Le musée archéologique Henri Prades, situé à Lattes, fête ses 40 ans le samedi 26 septembre 2026. Pour marquer cet anniversaire, une exposition rétrospective et une conférence de sa conservatrice, Diane Dusseaux, reviendront sur l’histoire de ce lieu unique, l’un des premiers musées de site en France, construit aux portes du port antique de Lattara.
Un musée précurseur, entre héritage et renouveau
Lors de son inauguration en 1986, le musée Henri Prades a immédiatement fait figure de référence. « À son ouverture, son architecture et sa muséographie étaient très enviées et faisaient référence dans la profession », se souvient Diane Dusseaux, conservatrice depuis 2015. Le bâtiment, qui jouxte le site archéologique de Lattara, a été conçu dès l’origine comme un « musée de site », une approche alors novatrice.
Quarante ans plus tard, le musée entame sa mue vers le XXIe siècle. Si les pratiques culturelles et les modes de présentation ont évolué, l’esprit d’équipe, lui, est resté intact. « En retrouvant des photos des repas d’équipe des années 1980, on s’aperçoit que l’ambiance et les lieux sont restés les mêmes », confie la conservatrice.
Lattara, un port gaulois au cœur de la recherche
Le musée ne serait rien sans le site archéologique qu’il surplombe. Lattara, port antique fondé vers le Ve siècle avant notre ère, est le théâtre de fouilles programmées dirigées par une équipe du CNRS, rattachée au laboratoire Archéologie des Sociétés Méditerranéennes de Montpellier. Cette collaboration entre recherche et musée est une passerelle permanente : « nos expositions s’appuient très souvent sur leurs travaux de recherche », souligne Diane Dusseaux.

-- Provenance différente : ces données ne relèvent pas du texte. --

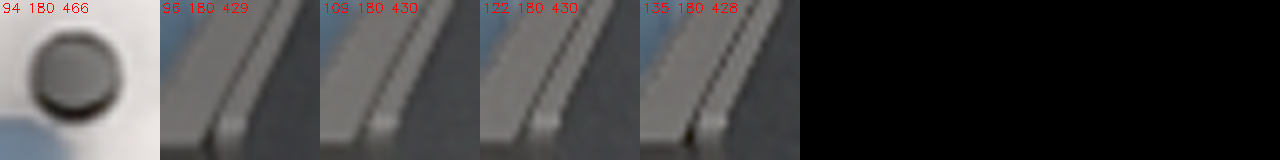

Les découvertes successives ont profondément transformé le parcours permanent. Dans les années 1980, l’accent était mis sur la nécropole romaine et ses pièces exceptionnelles. Aujourd’hui, les archéologues ont creusé plus profondément pour atteindre les niveaux de la fondation gauloise. Le musée a donc rééquilibré son parcours pour valoriser cette rencontre unique entre Étrusques, Grecs et Gaulois.
Un lieu ouvert à la création artistique
Le musée ne se contente pas d’exposer des vestiges. Il accueille également la création contemporaine, en partenariat avec le MO.CO. Montpellier Contemporain. Chaque année, un artiste plasticien est invité à créer des œuvres qui dialoguent avec les collections archéologiques. La Cité des Arts (Conservatoire de Montpellier) y intervient également régulièrement.
L’exposition anniversaire illustre cette continuité avec deux photographies marquantes : la première montre des enfants devant des statues sans tête dans les années 1990 ; la seconde, prise vingt ans plus tard au même endroit, montre de jeunes danseurs du Conservatoire en pleine performance.

Le programme du samedi 26 septembre
Pour célébrer ce 40e anniversaire, le musée Henri Prades a concocté une après-midi riche et accessible à tous. L’entrée est libre et gratuite.
- 13h30 : Accueil avec un café de bienvenue.
- 14h : Inauguration de l’exposition rétrospective « Le musée a 40 ans ».
- 14h30 : Conférence de Diane Dusseaux, « 40 ans après, un nouveau projet pour Lattara ».
- 16h : Spectacle de Fabien Bages, « Henri Prades, le courage de la passion ».
Lors de sa conférence, la conservatrice présentera le projet du « musée de demain » et sa future transformation. Elle y intégrera une dimension climatique, en abordant l’évolution environnementale du site et du littoral, ainsi que la résilience des Gaulois face aux changements climatiques qu’ils ont eux-mêmes traversés.
L’ADN jeunesse et la transmission
L’accueil du jeune public est une constante depuis les débuts. Dès les années 1980, Henri Prades, instituteur de métier, amenait ses élèves et faisait ses cours sous le porche du musée. Les services éducatifs faisaient venir des classes sur le chantier de fouilles. « L’accueil des scolaires et du jeune public fait véritablement partie de l’ADN de ce lieu depuis ses premières heures », rappelle Diane Dusseaux.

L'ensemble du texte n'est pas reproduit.